Fukushima Disaster Impact: Rise in Cancer Among Children


The rise of cancer among children from Fukushima indicates towards the impact of nuclear disaster in the region.

The number of children who are confirmed with thyroid cancer has gone up to 116 in Fukushima. Sixteen children from the north-east prefecture of the country are confirmed as new cases of thyroid cancer and another 35 are under suspicion of having the disease, reported The Telegraph.

The rise of cancer in the region came to the light when on the fifth anniversary of the March 11, 2011 earthquake, tsunami and nuclear disaster, the government conducted a screening of around 300,000. The children were under the age of 18 and are all from the Fukushima region. The children were aged between 6 and 8 during the Fukushima nuclear disaster.

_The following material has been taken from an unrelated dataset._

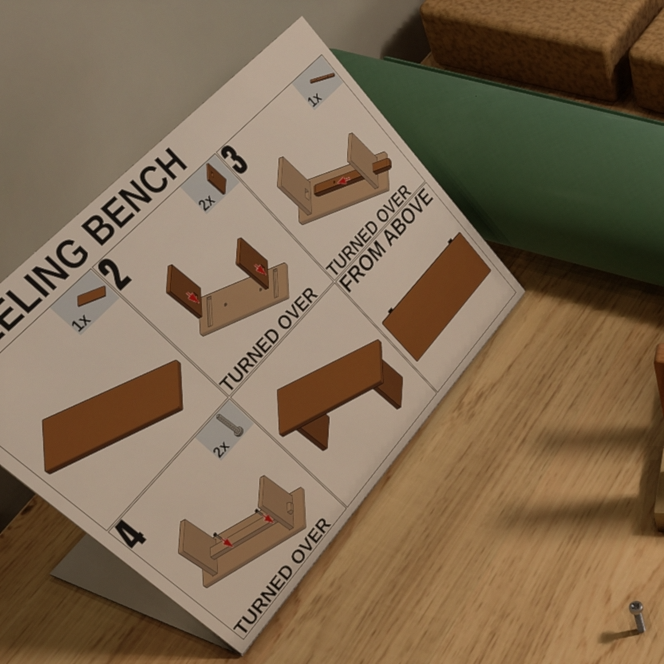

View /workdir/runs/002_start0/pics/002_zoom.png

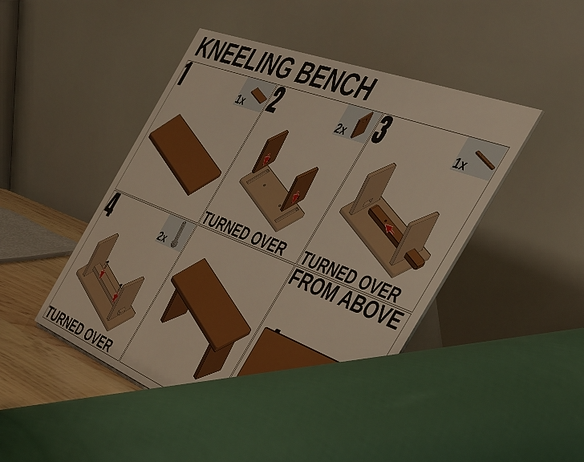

The children born in the Pacific Coast of the United States are also facing the risk for thyroid cancer as radioactive cesium isotopes from the leaking nuclear reactors in Fukushima have reached the Pacific shores, stated Integrative Cancer Answers.

Meanwhile experts have remained divided on the long term potential health impact of the exposure on children. This is because it is not possible to directly connect an individual case of cancer with radiation exposure.

An article, published in The New England Journal of Medicine, stated that the consequences of the 2011 Fukushima disaster were unclear. The clinical consequences of exposure are of different types. At the molecular level, radiation exposure damages the DNA. This damage can be fully repaired but sometimes results in dysfunction, carcinogenesis, or cell death. The clinical effect of radiation exposure depends on type of exposure. The article cites the example of Chernobyl nuclear disaster and said that there was a rise of secondary thyroid cancer among the children in the region.

However, people around the world are concerned about the nuclear exposure and the possible health risk related to it. Consequently, North Korea’s recent nuclear test is highly criticized by the world community.